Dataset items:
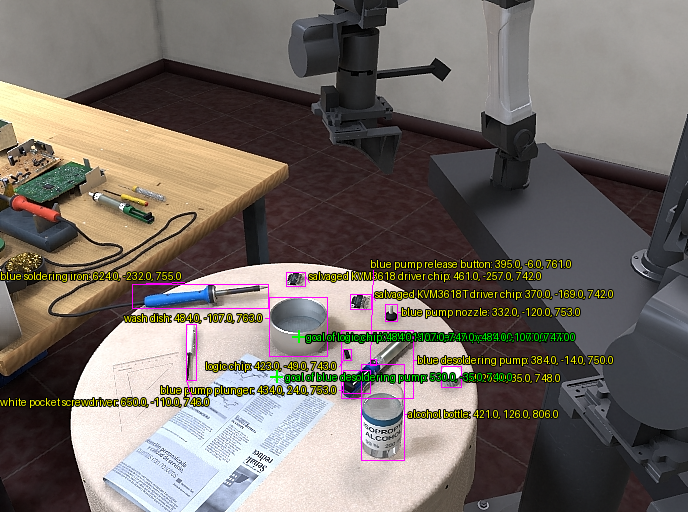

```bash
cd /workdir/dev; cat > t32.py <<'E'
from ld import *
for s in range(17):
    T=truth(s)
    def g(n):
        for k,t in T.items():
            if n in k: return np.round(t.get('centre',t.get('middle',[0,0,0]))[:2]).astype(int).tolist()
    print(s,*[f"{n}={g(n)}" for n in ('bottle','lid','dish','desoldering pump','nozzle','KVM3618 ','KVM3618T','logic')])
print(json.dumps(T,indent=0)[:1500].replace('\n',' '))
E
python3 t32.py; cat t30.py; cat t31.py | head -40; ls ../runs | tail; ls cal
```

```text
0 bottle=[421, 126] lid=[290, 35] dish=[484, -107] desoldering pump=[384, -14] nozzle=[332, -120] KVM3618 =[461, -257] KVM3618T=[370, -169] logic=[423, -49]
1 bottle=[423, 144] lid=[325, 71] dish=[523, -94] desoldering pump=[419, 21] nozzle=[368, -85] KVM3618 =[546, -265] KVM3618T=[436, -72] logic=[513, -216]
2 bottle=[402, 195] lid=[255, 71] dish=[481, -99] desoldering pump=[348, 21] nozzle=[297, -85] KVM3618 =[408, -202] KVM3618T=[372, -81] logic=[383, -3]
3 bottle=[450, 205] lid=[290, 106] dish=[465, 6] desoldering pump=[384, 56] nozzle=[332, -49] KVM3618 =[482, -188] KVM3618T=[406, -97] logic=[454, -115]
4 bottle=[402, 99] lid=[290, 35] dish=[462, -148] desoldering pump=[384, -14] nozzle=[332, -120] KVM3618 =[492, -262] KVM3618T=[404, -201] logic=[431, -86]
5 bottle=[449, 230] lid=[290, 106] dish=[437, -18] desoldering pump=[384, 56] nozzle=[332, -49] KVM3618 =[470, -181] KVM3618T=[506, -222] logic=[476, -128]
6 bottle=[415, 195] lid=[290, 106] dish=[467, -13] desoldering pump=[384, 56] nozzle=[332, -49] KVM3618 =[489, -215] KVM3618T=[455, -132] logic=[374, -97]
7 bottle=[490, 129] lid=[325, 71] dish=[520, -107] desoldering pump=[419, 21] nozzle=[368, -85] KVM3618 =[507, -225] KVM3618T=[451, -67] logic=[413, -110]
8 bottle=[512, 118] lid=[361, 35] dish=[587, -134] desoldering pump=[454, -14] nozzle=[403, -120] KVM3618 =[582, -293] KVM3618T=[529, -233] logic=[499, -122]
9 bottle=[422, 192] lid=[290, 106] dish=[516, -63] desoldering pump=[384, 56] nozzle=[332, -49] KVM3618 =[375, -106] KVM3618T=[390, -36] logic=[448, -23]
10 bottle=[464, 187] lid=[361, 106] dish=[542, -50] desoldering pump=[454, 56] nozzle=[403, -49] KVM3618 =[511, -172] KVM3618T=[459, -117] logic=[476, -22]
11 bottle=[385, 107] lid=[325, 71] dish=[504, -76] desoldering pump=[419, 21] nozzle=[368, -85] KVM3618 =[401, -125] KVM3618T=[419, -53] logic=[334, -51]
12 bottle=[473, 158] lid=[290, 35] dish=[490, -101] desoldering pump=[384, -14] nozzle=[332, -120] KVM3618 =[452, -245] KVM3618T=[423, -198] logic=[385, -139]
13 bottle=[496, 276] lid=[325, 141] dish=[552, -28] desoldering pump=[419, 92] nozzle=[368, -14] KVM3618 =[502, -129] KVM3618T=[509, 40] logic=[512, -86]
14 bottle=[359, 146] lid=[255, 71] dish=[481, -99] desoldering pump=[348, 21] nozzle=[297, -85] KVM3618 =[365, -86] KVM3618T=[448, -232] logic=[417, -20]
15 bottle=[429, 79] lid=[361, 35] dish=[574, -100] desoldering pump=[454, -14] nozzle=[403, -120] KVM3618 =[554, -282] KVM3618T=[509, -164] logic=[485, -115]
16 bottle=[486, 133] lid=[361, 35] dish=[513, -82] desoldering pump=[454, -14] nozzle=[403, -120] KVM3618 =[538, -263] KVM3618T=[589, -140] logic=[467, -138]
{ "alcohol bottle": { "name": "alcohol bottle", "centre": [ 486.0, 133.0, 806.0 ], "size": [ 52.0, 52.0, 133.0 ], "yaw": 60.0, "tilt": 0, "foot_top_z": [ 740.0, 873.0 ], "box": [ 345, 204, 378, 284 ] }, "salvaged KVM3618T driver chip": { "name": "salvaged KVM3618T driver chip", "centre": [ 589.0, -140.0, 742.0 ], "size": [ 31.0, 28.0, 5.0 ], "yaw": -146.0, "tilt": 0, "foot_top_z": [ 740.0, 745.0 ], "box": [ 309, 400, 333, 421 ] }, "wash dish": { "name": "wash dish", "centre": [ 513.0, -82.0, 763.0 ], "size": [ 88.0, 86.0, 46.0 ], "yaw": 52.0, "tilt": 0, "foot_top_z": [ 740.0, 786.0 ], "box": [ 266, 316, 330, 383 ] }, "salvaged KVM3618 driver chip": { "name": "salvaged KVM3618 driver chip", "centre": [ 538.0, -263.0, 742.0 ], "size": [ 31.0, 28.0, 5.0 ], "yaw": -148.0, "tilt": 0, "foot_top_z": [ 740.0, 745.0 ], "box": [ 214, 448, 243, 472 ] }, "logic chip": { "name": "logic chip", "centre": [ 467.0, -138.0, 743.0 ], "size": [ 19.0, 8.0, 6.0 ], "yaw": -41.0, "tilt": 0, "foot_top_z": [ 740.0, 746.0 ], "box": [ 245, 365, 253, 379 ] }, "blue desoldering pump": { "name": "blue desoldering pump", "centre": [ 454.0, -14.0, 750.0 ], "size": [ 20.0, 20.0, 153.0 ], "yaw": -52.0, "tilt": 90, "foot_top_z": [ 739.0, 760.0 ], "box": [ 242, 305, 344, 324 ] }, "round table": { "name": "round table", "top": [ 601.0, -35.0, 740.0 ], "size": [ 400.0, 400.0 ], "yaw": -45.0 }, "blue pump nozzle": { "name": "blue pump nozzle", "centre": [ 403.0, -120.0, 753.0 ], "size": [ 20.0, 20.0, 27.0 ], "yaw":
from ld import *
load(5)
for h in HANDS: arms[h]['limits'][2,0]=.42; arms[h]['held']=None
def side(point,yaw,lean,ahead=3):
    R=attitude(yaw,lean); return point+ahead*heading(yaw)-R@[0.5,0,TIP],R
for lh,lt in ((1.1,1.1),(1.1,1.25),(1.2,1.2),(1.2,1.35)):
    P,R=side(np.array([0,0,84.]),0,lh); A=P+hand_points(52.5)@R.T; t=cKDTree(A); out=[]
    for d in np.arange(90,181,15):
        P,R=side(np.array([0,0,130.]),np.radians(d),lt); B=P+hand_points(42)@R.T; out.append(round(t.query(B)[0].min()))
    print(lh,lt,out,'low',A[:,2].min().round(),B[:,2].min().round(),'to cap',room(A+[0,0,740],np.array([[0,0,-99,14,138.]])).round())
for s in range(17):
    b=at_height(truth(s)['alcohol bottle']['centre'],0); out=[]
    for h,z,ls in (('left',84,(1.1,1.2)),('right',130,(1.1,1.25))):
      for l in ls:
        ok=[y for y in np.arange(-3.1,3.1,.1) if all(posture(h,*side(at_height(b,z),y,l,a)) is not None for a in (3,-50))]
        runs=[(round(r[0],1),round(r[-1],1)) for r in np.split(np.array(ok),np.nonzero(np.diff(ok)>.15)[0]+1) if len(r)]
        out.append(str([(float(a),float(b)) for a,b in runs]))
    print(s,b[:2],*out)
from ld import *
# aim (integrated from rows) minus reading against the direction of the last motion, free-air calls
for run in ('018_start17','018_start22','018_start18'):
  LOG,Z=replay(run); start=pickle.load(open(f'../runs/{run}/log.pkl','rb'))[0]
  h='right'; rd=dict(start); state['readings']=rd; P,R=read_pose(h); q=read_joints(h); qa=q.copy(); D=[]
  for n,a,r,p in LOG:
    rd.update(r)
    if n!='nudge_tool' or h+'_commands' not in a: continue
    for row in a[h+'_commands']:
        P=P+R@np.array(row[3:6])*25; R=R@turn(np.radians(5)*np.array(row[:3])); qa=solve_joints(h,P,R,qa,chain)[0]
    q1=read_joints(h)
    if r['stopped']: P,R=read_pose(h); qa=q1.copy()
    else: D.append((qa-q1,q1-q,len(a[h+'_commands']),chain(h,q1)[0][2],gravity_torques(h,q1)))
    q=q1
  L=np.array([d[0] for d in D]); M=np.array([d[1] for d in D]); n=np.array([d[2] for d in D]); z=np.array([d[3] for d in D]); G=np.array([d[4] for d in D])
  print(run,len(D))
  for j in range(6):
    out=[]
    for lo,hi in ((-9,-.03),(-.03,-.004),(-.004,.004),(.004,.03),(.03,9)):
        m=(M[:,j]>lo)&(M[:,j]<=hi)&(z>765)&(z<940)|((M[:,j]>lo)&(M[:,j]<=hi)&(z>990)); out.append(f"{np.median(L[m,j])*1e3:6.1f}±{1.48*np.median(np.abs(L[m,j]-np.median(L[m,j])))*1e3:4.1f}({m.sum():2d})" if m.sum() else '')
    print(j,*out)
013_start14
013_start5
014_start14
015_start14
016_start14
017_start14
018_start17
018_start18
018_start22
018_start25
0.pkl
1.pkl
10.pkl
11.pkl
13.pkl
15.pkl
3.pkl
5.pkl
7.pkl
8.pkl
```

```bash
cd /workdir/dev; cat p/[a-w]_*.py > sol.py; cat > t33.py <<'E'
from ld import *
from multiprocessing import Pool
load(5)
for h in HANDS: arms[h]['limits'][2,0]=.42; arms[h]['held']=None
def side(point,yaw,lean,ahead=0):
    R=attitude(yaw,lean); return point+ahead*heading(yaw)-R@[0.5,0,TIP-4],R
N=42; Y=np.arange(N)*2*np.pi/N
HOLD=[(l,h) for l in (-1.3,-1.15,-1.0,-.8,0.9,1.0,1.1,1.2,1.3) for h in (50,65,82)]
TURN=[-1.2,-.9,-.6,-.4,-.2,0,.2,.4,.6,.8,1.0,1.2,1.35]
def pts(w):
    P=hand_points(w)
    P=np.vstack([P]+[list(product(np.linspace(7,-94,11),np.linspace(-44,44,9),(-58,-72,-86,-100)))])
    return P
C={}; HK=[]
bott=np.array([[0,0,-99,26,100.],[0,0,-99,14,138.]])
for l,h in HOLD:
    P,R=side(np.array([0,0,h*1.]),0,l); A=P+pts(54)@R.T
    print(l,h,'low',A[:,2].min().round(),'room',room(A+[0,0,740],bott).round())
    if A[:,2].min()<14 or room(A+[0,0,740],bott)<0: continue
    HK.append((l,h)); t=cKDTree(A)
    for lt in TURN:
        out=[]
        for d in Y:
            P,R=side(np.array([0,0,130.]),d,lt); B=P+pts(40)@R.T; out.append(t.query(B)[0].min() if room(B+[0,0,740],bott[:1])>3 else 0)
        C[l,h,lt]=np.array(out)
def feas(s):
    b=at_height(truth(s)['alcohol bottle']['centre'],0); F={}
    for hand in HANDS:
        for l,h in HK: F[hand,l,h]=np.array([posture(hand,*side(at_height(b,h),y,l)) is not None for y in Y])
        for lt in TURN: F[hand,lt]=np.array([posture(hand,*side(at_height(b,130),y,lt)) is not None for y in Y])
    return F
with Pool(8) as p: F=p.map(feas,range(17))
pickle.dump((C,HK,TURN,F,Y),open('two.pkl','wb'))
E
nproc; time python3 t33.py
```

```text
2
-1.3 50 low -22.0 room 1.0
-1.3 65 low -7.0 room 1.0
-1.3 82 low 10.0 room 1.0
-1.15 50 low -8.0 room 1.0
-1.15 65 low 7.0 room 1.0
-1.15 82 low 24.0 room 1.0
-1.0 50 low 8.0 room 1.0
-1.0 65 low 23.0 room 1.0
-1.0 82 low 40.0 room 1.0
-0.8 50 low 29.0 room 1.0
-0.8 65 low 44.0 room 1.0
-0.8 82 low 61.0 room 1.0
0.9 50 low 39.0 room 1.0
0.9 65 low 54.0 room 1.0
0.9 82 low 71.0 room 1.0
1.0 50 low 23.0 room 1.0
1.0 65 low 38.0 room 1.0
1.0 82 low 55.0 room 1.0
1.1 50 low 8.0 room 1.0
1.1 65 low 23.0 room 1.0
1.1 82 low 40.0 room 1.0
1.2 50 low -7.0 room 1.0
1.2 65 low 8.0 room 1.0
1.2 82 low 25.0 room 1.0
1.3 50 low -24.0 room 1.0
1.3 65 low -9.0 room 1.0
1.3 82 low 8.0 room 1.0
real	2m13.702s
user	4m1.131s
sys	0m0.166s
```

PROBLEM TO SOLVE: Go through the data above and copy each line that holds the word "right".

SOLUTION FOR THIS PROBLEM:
    for h,z,ls in (('left',84,(1.1,1.2)),('right',130,(1.1,1.25))):
  h='right'; rd=dict(start); state['readings']=rd; P,R=read_pose(h); q=read_joints(h); qa=q.copy(); D=[]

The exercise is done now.